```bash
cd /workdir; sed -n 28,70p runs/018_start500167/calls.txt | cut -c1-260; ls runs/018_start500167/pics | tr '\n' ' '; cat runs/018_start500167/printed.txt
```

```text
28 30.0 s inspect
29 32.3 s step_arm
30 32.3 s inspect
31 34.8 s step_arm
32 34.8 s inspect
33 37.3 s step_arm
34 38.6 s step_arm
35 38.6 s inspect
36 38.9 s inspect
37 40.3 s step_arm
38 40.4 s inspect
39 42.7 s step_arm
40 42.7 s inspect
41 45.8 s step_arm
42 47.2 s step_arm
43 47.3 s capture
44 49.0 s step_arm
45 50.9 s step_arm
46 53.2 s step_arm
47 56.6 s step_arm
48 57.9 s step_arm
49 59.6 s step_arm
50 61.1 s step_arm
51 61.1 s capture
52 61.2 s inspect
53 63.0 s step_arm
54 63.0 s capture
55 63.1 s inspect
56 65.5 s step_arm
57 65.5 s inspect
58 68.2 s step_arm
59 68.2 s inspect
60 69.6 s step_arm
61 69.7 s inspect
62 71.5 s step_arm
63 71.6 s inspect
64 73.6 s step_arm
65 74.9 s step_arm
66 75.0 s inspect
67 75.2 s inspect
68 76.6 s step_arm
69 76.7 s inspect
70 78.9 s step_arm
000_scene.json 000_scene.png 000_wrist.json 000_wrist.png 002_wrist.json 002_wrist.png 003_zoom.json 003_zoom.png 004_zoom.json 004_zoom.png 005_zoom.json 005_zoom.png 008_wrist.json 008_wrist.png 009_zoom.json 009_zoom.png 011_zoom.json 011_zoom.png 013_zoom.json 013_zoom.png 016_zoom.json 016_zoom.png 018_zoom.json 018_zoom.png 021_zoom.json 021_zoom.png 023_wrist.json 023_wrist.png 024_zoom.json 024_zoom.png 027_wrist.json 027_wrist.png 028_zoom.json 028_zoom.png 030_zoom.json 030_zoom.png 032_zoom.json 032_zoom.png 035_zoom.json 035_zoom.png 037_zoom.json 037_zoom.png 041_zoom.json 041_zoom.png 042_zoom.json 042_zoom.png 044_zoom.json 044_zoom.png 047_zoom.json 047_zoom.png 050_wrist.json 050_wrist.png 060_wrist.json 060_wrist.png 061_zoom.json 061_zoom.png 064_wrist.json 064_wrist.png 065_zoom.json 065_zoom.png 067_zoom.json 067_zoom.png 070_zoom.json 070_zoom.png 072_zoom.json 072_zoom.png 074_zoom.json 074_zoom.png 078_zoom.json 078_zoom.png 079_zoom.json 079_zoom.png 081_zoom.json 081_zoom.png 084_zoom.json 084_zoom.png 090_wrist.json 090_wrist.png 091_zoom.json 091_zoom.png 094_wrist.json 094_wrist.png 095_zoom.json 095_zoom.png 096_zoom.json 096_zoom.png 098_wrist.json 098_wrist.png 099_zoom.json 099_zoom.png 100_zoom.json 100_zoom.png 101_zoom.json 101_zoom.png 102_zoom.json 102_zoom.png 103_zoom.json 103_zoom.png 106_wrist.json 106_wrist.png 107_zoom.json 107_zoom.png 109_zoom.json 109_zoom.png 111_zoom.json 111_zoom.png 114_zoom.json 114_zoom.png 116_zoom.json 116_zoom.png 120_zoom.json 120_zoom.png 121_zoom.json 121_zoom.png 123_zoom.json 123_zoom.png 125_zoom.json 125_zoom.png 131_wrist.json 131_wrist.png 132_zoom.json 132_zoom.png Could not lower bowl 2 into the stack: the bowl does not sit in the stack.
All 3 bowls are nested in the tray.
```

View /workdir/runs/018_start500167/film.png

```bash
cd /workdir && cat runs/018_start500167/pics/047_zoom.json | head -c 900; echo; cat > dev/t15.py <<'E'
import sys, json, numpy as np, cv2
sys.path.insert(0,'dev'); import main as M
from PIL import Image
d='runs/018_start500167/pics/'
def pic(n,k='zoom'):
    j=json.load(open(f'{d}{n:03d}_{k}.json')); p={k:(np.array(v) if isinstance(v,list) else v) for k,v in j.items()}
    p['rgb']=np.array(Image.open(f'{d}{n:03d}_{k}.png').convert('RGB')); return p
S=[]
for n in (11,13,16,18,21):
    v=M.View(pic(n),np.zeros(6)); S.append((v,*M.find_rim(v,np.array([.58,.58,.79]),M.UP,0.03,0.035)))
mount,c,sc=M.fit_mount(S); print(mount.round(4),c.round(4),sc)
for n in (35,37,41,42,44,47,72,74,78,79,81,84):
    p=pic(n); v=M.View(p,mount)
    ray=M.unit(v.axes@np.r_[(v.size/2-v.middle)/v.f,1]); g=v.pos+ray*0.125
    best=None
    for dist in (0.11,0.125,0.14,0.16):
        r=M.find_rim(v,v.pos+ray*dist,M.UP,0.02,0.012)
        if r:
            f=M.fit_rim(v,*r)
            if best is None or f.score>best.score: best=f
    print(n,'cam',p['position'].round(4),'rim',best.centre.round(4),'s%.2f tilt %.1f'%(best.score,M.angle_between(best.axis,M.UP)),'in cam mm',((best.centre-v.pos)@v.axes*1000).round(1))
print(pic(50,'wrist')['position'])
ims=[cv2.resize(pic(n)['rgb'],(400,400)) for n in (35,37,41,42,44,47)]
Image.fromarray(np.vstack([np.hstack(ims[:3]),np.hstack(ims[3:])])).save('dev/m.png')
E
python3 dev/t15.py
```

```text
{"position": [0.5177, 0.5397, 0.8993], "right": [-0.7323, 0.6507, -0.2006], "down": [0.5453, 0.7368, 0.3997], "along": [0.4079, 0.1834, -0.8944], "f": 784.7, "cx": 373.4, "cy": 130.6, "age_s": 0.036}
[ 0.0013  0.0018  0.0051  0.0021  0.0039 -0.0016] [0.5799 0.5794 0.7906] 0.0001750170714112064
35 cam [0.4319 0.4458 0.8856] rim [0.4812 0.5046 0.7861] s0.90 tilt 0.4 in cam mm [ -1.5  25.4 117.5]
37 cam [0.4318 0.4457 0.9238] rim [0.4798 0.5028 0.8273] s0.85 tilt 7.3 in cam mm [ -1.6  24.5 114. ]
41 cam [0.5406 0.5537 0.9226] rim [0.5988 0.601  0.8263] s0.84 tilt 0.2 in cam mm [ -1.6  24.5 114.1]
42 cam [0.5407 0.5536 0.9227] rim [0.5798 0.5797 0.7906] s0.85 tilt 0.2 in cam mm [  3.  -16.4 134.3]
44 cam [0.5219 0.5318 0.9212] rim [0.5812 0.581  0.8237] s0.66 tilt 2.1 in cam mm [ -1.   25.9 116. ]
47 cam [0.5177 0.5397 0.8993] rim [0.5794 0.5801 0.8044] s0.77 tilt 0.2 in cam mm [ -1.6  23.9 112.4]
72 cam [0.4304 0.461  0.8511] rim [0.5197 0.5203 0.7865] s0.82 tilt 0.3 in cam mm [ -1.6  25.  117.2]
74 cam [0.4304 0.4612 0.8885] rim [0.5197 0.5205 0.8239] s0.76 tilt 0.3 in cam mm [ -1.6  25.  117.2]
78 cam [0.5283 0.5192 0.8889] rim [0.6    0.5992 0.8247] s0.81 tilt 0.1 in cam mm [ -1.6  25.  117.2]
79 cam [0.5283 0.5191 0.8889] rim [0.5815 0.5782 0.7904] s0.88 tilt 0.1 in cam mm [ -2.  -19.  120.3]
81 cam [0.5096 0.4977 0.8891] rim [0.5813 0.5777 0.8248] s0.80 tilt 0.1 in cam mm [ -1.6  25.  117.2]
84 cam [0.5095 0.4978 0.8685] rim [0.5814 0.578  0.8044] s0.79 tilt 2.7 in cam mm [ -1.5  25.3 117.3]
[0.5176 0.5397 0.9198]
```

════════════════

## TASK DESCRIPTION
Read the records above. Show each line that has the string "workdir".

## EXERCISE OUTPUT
cd /workdir; sed -n 28,70p runs/018_start500167/calls.txt | cut -c1-260; ls runs/018_start500167/pics | tr '\n' ' '; cat runs/018_start500167/printed.txt
View /workdir/runs/018_start500167/film.png
cd /workdir && cat runs/018_start500167/pics/047_zoom.json | head -c 900; echo; cat > dev/t15.py <<'E'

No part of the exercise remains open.